Provably Near-Optimal Approximation Schemes for Implicit Stochastic and for Sample-Based Dynamic Programs

In this paper we address two models of non-deterministic discrete-time finite-horizon dynamic programs (DPs): implicit stochastic DPs – the information about the random events is given by value oracles to their CDFs; and sample-based DPs – the information about the random events is deduced via samples. In both models the single period cost functions are accessed via value oracle calls and are assumed to possess either monotone or convex structure. We develop the first near-optimal relative approximation schemes for each of the two models.
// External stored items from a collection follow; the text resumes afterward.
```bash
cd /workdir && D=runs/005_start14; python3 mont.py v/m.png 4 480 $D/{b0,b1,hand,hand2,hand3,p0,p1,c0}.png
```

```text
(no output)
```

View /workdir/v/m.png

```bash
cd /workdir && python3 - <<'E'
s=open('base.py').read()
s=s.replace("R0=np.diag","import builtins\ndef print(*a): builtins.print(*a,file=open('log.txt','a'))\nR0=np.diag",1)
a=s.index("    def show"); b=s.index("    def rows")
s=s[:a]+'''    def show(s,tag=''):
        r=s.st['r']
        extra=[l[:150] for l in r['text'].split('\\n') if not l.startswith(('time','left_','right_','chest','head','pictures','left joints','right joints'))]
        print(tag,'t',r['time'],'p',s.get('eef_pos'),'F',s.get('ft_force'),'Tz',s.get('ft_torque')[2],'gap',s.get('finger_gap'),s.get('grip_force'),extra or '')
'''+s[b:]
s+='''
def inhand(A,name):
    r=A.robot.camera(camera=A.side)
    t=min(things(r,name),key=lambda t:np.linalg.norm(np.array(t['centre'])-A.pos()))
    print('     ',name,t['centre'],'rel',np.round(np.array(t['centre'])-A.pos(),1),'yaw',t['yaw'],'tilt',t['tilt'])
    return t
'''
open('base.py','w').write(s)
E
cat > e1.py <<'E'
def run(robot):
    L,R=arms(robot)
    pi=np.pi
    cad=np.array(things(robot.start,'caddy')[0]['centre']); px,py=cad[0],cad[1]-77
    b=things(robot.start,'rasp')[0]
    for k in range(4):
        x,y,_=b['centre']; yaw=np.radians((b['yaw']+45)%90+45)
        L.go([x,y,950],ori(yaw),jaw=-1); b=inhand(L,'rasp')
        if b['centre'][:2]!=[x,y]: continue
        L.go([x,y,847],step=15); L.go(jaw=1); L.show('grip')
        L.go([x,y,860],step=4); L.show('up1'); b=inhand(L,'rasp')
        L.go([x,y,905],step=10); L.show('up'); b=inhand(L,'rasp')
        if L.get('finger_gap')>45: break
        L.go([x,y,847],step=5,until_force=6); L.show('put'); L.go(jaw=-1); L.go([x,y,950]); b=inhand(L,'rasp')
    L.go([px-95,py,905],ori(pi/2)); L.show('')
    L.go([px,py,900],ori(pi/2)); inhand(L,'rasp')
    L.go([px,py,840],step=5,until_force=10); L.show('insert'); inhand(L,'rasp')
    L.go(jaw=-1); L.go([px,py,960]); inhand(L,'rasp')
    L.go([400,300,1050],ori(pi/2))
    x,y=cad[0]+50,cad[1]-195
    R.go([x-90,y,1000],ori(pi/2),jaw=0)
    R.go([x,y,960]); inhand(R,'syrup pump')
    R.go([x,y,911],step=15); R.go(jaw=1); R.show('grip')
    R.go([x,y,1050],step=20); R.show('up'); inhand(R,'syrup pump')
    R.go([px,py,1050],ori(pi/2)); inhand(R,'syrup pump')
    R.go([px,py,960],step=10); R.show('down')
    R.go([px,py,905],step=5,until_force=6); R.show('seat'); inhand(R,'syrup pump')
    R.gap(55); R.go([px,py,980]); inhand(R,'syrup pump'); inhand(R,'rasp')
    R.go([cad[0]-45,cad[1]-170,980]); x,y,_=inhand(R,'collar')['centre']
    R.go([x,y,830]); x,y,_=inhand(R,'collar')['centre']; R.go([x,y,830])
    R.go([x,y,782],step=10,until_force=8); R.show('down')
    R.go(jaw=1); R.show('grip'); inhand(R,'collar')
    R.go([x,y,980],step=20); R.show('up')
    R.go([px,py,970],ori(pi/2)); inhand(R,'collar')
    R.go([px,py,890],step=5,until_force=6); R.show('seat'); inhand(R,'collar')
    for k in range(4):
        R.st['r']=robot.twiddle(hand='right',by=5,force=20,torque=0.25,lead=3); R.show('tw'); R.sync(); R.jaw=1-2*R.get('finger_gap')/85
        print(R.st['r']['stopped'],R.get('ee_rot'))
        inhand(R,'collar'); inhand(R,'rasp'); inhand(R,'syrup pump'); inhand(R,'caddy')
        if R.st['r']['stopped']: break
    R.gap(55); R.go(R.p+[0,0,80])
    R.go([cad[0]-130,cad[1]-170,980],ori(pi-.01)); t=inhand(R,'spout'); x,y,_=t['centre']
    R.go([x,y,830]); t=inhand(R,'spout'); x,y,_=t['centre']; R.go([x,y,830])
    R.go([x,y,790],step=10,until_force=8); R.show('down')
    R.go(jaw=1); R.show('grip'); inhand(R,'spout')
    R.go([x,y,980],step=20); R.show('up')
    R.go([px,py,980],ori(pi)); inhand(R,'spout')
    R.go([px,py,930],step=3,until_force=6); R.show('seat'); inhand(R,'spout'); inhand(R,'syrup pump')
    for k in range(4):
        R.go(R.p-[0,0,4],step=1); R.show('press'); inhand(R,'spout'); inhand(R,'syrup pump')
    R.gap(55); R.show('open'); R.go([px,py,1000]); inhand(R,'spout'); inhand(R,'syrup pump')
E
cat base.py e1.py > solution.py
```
Applications in stochastic inventory control, i.e., several variants of the so called Newsvendor problem are discussed in detail. Our results are achieved by a combination of Bellman equation calculations, density estimation results, and extensions of the technique of K- approximation sets and functions introduced by Halman et al. [Math. Oper. Res., 34, (2009), pp. 674–685].

Citation

This paper has been acccepted for publication by Informs Journal on Computing and is available online at the author's personal webpage. Parts of this work were first presented in April 23rd 2014 in the annual meeting of the Israel OR society as "Approximation Schemes for Sample-Based Non-linear Newsvendor", see: http://ie.technion.ac.il/Labs/Orsis/kenes_2014/ORSIS_2014_program.pdf First full version appeared on June 8th 2015 under the title: "Provably Near-Optimal Approximation Schemes for Sample-Based Dynamic Programs with emphasis on stochastic inventory control models".